To satisfy the internal and external demand projected by the government, the problems at the supply side have to be solved in the nearest future, which in turn causes an acute investment problem.
http://www.ios-regensburg.de/2.1.3 The investment problem
The amounts of investment needed to cope with the deteriorating conditions in the Russian energy sector clearly demonstrate the need for change. Investment is needed at all stages of the production-transport-supply cycle: existent production equipment has amortisation rates of 60% (oil), and 80% (gas); existent oil and gas pipelines are outdated and account for losses of about 5-7% in oil, and percentage assumed to range between 2-4% in gas (World Bank 2010 report Lights out?); the situation in the downstream sector is comparable. Large upfront-investments are needed to put new fields and techniques into operation, to build up the necessary social infrastructure, and to build new transport infrastructure. According to the Energy Strategy of Russia, investments in the range of 2.3-2.7 trillion USD are required over the period 2009-2030 to implement the necessary measures. The World Bank 2010 study Lights out? states that reaching the gas production target alone would require yearly investments of 15 billion USD - but in fact throughout 2001-2008 only 4.5 billion USD have been spent on annual average.

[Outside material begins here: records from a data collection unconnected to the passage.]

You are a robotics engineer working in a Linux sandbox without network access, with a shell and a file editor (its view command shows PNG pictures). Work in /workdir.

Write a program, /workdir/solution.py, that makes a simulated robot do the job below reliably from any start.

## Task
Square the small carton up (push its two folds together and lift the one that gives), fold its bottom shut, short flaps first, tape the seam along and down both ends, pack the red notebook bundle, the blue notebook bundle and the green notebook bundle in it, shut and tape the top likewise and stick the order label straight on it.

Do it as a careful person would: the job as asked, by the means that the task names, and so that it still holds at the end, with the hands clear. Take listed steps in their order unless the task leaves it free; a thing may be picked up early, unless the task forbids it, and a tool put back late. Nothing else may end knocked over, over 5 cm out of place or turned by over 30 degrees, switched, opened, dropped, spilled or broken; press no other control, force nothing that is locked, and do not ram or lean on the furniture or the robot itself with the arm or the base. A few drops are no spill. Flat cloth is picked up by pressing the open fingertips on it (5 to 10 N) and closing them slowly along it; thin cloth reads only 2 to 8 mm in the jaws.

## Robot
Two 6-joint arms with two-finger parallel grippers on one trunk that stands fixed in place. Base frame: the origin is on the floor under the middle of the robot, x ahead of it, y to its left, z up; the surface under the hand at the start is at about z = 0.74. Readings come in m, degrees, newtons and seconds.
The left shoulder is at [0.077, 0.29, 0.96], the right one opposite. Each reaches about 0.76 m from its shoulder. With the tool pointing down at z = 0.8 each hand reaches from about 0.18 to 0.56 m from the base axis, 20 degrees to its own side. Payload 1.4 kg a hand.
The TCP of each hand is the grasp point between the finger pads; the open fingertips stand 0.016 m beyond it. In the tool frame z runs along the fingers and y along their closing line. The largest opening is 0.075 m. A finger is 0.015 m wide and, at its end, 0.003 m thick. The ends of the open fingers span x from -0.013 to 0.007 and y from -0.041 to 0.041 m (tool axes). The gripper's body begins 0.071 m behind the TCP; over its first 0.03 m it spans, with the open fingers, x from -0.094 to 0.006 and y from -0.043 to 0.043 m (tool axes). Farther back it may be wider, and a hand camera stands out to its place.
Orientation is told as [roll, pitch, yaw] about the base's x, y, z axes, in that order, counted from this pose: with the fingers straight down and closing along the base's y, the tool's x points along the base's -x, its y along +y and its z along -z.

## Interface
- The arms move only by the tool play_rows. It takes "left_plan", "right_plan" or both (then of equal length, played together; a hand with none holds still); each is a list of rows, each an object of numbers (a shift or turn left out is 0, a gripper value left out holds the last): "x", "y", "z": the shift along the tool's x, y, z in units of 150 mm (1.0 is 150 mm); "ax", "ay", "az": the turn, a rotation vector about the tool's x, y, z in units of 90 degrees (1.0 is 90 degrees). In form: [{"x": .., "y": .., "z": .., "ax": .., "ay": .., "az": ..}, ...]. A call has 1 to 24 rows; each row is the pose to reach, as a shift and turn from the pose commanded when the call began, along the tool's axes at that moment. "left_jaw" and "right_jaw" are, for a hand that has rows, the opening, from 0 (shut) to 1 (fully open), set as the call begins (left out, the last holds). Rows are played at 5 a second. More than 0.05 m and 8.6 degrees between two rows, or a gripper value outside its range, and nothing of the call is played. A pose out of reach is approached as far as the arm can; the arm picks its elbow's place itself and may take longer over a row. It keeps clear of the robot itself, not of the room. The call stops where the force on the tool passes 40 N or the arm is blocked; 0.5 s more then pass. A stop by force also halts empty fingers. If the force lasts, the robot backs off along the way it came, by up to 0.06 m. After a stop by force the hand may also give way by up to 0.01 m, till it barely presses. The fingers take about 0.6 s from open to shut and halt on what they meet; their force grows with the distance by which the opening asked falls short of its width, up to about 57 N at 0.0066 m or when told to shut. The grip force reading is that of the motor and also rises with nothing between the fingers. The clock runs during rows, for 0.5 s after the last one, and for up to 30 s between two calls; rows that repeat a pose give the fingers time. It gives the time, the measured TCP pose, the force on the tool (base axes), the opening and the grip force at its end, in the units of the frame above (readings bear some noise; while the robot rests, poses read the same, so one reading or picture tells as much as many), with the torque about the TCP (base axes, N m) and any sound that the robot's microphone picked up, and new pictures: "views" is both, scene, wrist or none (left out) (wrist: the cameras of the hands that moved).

It is unclear who will finance these investments. Although the Energy Strategy of Russia for the Period up to 2030 assigns the central role to the state, it does not contain concrete governmental financing measures; budgetary sources might be dedicated to the accompanying measures in the science or infrastructure sector mentioned in the programme. Own sources of enterprises, no doubt, exist in the exporting upstream enterprises of the oil and gas sector. However, during the last decades, to a large part, the money earned has been channelled to purposes other than exploration, upgrading and long-term investments in the own national sector. It is hard to see why firms behaviour shall change substantially with the regulatory surrounding unchanged. In downstream enterprises and in electricity and thermal production and distribution, there are little capacities for self-financing of investments as long as final consumers do not pay cost-recovering prices and/or do not pay their bills fully. Attracting FDI into the sector is a choice for new projects especially in the field of exploration and transportation of oil and gas, but the stakes that foreign investors can hold in strategic industries like oil and gas have limits ranging from 10% to 25%.